John's elder brother, The Rev. Thomas Bosserman, officiated. His words touched us all that day, and I asked if I might share them with readers of my blog on love and relationship. I am close to tears even now as I remember him speaking to the children concerning their embarking into their second chance at marriage. Here is what Tom said.
Shannon and John, may all the blessings of God be yours this day. You have invited us as your family to witness your covenant of marriage and to celebrate your new beginnings as husband and wife, and as a larger family. At the same time, it is you who share a special witness with us, for you come to this moment not as two starry-eyed young people leaving home for the first time to build a new life with one another. You stand here as two wise and mature adults who have walked some distance down life's unpredictable road. You already know what it is to be married, to make a home and to raise children. You know the joy and comfort there can be in the husband-wife relationship, having another to fill your loneliness, to share your dreams, and to bring warmth and wonder to even the most ordinary of days.

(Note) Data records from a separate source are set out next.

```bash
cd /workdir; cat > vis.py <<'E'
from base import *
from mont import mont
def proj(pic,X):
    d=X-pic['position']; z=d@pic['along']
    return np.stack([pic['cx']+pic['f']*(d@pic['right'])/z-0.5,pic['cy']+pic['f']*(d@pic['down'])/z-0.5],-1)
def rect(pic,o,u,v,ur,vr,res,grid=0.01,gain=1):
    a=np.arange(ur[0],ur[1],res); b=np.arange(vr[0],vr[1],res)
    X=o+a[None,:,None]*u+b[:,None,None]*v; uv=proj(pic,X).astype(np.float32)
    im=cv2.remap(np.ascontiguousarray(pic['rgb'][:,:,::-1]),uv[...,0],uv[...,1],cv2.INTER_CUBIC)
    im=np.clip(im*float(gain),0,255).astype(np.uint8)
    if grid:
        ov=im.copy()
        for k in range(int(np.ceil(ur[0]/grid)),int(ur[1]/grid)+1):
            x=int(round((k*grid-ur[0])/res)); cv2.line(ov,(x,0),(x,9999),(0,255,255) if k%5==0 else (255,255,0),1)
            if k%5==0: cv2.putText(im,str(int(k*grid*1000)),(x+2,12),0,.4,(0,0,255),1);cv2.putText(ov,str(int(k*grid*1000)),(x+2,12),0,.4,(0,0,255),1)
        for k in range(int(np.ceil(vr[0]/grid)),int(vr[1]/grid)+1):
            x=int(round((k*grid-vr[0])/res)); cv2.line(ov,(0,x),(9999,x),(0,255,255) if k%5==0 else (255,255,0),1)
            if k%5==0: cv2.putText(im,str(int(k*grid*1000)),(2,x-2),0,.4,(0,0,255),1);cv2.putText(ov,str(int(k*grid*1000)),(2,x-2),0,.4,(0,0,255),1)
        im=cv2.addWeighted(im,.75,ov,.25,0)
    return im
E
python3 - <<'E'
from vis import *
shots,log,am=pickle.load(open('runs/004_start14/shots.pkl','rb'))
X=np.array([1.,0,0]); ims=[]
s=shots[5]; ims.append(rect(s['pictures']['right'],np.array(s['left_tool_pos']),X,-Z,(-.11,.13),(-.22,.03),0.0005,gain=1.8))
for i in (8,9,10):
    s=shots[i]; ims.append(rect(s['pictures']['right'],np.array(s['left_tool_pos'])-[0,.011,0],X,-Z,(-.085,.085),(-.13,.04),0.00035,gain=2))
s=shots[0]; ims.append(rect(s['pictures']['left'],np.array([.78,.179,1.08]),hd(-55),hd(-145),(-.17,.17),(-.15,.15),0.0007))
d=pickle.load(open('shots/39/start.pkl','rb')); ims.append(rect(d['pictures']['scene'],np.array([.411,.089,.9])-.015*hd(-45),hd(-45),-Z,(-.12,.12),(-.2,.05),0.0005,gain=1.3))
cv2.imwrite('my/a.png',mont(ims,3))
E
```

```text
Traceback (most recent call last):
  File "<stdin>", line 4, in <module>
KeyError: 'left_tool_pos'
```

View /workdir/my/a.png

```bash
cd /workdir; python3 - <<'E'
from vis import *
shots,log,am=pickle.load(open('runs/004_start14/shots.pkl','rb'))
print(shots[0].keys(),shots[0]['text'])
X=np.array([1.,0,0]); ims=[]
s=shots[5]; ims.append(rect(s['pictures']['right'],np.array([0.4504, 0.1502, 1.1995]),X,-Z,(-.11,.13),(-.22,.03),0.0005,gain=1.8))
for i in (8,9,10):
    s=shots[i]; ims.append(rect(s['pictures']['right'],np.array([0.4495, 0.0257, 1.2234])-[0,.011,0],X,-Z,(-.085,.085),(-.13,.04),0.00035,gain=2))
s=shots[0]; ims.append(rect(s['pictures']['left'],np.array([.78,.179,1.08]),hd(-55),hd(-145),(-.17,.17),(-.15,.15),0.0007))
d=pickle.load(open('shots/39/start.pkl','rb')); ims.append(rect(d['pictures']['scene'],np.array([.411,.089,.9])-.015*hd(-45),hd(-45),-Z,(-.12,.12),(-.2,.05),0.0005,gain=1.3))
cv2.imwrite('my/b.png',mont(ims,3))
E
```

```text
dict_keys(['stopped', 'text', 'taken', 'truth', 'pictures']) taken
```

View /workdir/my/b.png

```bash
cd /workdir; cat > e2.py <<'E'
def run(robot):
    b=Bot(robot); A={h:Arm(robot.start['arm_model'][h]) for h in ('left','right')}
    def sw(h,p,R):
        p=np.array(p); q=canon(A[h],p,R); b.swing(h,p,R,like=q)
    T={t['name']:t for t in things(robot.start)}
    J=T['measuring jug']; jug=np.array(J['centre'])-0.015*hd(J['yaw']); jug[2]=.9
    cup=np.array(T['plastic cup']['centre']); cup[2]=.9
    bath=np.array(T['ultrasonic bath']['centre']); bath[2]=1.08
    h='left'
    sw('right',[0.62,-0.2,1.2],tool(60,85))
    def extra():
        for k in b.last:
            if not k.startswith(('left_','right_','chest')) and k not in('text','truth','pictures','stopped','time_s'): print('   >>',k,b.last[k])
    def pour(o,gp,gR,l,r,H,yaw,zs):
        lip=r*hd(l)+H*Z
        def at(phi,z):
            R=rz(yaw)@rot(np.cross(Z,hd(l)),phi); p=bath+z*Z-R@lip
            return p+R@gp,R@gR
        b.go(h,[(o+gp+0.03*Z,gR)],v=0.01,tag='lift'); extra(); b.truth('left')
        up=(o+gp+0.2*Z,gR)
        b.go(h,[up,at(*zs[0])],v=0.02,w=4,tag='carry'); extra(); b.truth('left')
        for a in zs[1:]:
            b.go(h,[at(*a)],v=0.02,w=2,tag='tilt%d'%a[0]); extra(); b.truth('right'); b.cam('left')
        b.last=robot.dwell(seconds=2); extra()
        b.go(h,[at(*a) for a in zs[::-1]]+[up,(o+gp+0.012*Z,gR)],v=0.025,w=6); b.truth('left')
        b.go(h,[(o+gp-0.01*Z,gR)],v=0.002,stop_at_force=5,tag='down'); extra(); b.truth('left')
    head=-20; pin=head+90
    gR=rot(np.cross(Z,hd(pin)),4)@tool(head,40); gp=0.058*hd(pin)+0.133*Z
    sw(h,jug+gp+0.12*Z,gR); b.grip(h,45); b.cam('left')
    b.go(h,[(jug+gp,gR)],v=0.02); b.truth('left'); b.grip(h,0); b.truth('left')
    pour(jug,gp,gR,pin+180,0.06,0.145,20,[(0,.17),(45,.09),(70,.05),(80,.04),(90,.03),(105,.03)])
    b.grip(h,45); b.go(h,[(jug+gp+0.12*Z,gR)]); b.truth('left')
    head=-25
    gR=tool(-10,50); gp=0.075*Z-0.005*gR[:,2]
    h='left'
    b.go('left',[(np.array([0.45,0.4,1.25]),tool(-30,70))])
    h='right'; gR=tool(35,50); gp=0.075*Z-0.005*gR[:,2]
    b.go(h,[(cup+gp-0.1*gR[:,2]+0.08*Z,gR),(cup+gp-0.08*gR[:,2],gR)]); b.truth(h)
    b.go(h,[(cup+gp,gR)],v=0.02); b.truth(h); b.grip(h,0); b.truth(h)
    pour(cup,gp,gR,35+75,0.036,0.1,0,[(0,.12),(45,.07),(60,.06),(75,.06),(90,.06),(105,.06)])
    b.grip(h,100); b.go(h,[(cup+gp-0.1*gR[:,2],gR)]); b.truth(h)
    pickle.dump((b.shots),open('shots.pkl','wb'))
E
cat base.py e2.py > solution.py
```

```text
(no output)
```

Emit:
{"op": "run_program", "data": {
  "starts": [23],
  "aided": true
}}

You know too that in the pursuit of life's good gifts, we all encounter some disappointment, some suffering and heartache. It is only natural. We are human beings after all, people with differing personalities and gifts, shaped by differing family and life experiences, by both great expectations and great limitations which we bring to our relationships. And marriage is the creative and always imperfect adventure of sharing who we are with a loved and trusted companion.
Your marriage today is your witness to us that your friendship and love is WORTH THE RISK AND WORK OF MARRIAGE....
The readings you have chosen reflect hopes for your shared life. JAMES CAVANAUGH'S insight is that a good marriage is one in which the partners are free to be who they really are, not possessing, but supporting each other. A marriage counselor friend of mine likes to quip, "When two people marry they become one -- we just don't know which one!" And he means that marriage can have a kind of missionary accent -- to convert the other to one's own way of thinking and acting. That is an attempt to minimize differences and the anxiety that differences can create. But a vital marriage is one in which differences are valued and nurtured. A vital marriage is one in which the unique personhood of the partners is respected, in which each partner seeks to bring the other to a richer, fuller life. And that, of course, requires mutual encouragement, patience, understanding, forgiveness, and honest communication.
I want to share with you the witness and encouragement of my own experience, and the experience of countless other people of faith, that we do not undertake this adventure of love simply on our own power. GOD IS THE WELLSPRING OF LOVE and therefore part of your union. That is the message of the scripture from THE LETTER OF JOHN. And with God there is an abiding source of strength and renewal. God continues to nurture the power of love, to adorn and beautify, to transform and hallow the human heart and human relationships. And the great promise of God, embodied by Jesus and articulated so powerfully by St. Paul, is that there is nothing in all creation, nothing in life or in death, that shall ever be able to separate us from the love of God. This is what makes love eternal.
So, John and Shannon, build a life together on your love and promises. Build a marriage to hold your hearts and free your spirits. Build it with dreams and with caring, with patience, understanding and forgiveness, with a lifelong faithfulness to one another and a trust in the promise of God for you. And know that our love and our prayers accompany you this day and always. AMEN.